Because they’re so small, I feel like their policies can be really inconsistent from circumstance to circumstance. I’ve got a couple papers on arXiv, but my third one has been mysteriously on hold for some months now for reasons that are entirely unclear to me.
How long ago was this? I believe the endorsement for new submitters requirement was added ~6 years ago.
My first submission was in 2012. I’m fairly sure I read about the potential endorsement-for-new-submitters condition at the time, too.
SSRN?
I’d be interested in seeing it, if you don’t mind! (My email is my username at gmail, or you can contact me any of the normal ways.)
The words “input” and “output” are not right here. A controller has two signals coming into it and one coming out of it. What you above called the “output” is actually one of the input signals, the perception. This is fundamental to understanding control systems.
The two signals going into the controller are the reference and the perception. The reference is the value at which the control system is trying to bring the perception to. The signal coming out of the controller is the output, action or behaviour of the controller. The action is being emitted in order to bring the perception towards the reference. The controller is controlling the relationship between its two input signals, trying to make that relationship the identity. The italicised words are somewhere between definitions and descriptions. They are the usual words used to name these signals in PCT, but this usage is an instance of their everyday meanings.

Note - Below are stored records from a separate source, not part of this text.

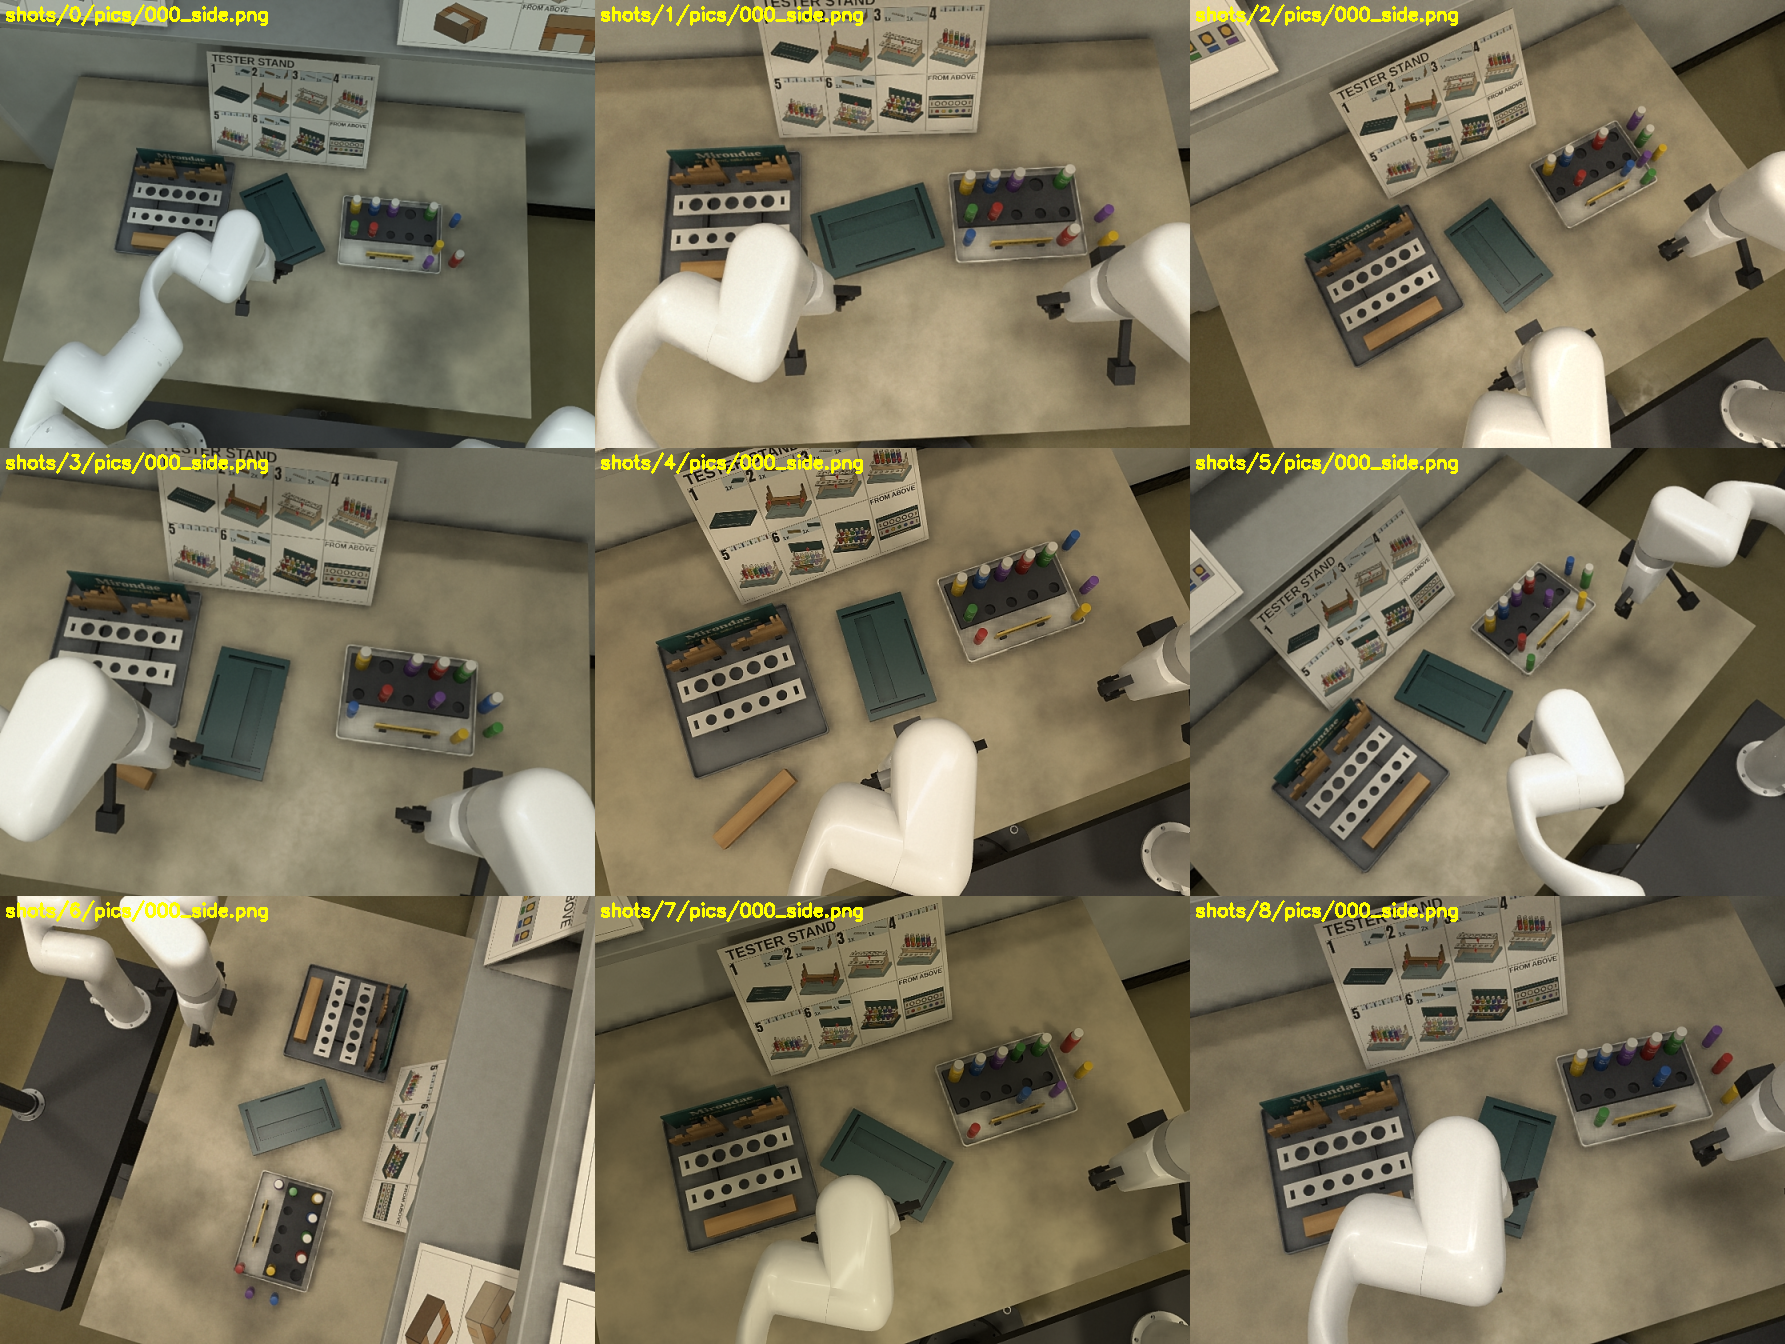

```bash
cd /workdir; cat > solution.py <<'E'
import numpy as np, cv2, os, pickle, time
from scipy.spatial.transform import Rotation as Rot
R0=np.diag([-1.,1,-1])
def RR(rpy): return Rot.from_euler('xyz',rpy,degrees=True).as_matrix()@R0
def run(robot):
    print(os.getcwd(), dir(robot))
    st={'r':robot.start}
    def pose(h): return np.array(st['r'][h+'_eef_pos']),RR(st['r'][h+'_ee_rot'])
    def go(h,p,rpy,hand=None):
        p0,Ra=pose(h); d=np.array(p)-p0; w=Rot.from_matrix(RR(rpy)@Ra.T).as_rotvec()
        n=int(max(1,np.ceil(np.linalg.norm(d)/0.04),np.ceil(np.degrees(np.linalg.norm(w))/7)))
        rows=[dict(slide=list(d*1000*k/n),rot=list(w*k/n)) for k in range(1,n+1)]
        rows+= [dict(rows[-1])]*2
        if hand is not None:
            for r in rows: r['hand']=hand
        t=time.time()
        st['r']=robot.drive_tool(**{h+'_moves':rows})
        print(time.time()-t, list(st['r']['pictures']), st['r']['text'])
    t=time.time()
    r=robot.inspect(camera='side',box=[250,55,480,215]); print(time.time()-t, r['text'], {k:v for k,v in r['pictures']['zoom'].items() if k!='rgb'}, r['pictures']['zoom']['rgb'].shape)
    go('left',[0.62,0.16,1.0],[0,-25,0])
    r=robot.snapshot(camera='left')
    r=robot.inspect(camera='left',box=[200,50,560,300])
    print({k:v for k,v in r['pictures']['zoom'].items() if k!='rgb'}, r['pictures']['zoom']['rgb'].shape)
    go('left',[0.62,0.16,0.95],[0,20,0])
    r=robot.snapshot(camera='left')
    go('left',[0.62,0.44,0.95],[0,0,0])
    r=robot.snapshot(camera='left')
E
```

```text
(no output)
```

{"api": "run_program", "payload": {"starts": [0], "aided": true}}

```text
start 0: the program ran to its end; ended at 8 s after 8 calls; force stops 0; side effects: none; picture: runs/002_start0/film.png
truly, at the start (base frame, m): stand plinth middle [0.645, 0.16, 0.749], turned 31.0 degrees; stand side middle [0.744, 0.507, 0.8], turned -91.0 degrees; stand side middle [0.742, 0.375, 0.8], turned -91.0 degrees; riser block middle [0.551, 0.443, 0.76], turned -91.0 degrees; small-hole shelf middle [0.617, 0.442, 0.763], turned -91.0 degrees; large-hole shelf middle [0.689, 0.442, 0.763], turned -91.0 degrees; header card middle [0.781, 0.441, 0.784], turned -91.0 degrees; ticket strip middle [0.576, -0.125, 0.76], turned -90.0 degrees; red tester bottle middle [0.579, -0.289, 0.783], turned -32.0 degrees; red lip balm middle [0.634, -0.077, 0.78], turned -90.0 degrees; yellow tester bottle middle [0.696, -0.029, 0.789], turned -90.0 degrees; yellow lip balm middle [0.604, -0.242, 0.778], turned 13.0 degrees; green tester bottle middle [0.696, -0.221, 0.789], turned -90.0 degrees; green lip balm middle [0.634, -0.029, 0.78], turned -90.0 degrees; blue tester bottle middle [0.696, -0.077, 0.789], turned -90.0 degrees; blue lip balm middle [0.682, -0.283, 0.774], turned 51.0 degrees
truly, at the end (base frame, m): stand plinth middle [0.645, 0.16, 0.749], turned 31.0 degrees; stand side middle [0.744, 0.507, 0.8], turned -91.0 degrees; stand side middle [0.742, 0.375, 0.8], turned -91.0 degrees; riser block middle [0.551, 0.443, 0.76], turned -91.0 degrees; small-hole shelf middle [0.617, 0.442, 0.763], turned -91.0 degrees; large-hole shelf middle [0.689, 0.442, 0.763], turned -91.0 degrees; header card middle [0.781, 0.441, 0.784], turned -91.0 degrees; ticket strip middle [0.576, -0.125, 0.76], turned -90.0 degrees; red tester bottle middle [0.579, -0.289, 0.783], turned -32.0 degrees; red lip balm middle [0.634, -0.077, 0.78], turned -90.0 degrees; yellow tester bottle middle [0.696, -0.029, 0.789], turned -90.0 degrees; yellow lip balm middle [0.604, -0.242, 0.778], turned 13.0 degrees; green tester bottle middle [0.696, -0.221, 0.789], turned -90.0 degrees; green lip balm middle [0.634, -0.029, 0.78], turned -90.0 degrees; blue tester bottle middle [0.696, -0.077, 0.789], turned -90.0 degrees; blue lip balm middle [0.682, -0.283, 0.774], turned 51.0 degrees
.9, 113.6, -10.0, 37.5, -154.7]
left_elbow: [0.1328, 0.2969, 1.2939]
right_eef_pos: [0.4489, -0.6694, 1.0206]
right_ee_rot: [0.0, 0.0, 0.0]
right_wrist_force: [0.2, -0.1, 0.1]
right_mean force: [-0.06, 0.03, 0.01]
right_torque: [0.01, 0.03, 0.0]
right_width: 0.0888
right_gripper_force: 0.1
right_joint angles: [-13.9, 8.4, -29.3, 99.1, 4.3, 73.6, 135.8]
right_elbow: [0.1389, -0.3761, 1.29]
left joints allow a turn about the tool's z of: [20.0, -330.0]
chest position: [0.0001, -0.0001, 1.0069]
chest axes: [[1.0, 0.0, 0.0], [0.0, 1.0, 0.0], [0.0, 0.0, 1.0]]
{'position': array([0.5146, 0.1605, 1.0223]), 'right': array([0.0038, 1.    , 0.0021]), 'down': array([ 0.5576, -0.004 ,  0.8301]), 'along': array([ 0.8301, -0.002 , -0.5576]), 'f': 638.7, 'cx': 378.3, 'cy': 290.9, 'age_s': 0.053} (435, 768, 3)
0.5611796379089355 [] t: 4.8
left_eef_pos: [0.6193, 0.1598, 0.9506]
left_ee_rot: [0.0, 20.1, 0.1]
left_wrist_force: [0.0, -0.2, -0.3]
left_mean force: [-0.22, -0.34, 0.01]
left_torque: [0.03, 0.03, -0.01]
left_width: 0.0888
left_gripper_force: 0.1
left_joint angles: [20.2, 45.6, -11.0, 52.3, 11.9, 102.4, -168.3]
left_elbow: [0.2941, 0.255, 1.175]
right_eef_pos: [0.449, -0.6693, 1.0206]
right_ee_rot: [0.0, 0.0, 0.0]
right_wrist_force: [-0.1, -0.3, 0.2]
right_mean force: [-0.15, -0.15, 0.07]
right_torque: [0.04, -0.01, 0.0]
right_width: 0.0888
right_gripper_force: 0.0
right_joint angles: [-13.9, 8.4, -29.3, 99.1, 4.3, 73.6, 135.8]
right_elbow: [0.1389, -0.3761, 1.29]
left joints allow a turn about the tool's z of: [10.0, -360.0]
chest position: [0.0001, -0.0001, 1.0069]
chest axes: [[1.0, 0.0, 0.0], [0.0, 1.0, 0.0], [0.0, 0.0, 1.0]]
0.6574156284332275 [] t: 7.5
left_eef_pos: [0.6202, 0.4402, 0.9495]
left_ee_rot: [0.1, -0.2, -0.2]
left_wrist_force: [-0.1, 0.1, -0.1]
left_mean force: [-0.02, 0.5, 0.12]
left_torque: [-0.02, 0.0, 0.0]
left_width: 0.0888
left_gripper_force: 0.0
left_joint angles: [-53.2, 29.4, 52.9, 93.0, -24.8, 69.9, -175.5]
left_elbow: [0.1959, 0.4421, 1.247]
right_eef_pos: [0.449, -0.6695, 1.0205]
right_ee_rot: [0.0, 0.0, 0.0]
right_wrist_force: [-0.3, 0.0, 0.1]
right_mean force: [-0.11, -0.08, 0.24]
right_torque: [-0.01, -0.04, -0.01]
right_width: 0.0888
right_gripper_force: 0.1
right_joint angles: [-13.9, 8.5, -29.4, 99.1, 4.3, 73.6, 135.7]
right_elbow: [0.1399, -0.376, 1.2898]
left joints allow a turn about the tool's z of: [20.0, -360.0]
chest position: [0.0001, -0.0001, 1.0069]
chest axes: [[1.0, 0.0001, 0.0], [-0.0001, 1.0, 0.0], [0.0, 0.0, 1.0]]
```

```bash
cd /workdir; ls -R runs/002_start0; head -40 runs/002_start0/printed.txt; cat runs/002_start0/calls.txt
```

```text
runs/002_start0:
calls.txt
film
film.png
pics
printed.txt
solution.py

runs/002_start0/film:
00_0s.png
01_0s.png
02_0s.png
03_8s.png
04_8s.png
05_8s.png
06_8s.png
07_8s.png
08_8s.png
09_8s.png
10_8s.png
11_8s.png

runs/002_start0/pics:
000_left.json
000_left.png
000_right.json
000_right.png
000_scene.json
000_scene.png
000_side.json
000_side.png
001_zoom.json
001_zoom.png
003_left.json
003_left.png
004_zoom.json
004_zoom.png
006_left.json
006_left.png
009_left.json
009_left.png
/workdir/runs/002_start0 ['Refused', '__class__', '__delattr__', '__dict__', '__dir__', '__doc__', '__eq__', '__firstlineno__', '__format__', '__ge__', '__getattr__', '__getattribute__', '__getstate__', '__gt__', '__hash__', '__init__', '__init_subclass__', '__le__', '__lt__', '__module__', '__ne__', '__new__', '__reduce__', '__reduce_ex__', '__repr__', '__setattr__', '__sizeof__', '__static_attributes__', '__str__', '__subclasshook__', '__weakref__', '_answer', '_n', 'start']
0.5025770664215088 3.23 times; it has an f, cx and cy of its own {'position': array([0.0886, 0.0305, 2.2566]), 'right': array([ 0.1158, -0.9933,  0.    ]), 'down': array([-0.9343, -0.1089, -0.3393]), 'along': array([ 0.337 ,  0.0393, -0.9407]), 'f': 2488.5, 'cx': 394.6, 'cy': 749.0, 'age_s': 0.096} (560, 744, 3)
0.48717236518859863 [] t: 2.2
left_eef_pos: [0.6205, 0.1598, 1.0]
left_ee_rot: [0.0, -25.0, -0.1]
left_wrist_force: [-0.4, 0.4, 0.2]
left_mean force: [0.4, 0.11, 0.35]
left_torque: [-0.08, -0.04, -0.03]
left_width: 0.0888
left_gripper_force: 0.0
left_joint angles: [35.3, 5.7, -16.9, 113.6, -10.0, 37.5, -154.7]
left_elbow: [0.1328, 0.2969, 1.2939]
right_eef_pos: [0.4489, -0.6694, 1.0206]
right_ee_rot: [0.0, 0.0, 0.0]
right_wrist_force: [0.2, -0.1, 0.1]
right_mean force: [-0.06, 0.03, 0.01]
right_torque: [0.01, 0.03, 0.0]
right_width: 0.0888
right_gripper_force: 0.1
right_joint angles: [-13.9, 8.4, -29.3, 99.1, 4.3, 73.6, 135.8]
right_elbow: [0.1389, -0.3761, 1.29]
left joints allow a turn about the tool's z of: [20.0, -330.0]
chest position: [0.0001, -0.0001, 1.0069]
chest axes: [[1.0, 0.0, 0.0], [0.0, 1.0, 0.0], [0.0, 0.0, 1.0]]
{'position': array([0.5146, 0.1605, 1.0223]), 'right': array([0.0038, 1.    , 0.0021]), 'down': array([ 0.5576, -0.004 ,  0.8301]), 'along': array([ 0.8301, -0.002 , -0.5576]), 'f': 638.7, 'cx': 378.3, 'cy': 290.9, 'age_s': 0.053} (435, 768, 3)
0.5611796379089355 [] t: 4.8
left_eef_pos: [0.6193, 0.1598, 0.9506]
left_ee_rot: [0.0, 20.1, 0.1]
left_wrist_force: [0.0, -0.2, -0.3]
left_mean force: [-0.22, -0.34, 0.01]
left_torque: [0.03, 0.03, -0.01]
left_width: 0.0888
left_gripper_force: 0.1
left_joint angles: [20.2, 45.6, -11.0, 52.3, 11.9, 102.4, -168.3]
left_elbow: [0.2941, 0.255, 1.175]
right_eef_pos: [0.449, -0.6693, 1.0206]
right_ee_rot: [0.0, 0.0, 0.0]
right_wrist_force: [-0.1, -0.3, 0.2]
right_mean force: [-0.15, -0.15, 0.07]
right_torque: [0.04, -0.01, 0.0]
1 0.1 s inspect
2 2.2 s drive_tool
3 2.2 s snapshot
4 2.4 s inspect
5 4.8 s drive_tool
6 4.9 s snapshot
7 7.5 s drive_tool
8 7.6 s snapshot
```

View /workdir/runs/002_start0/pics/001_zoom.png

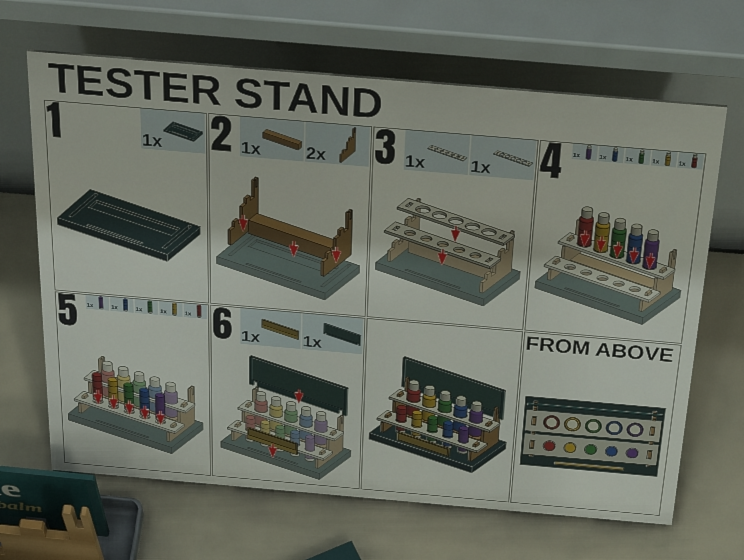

In concrete terms, a thermostat’s perception is (some measure of) the actual temperature. Its reference signal is the setting of the desired temperature on a dial. Its output or behaviour is the signal it sends to turn the heat source on and off. In a well-functioning control system, one observes that as the reference changes, the perception tracks it very closely, while the output signal has zero correlation with both of them. The purpose of the behaviour is to control the perception—hence the title of William Powers’ book, “Behavior: The Control of Perception”. All of the behaviour of living organisms is undertaken for a purpose: to bring some perception close to some reference.
Yeah, that paragraph was sloppy and the previous sentence didn’t add much, so I deleted it and reworded the sentence you quoted. I’m used to flipping my perspective around a system, and thus ‘output’ and ‘input’ are more like ‘left’ and ‘right’ to me than invariant relationships like ‘clockwise’ and ‘counterclockwise’—with the result that I’ll sometimes be looking at something from the opposite direction of someone else. “Left! No, house left!”
(In this particular case, the system output and the controller input are the same thing, and the system input is the disturbance that the controller counteracts, and I assumed you didn’t have access to the controller’s other input, the reference.)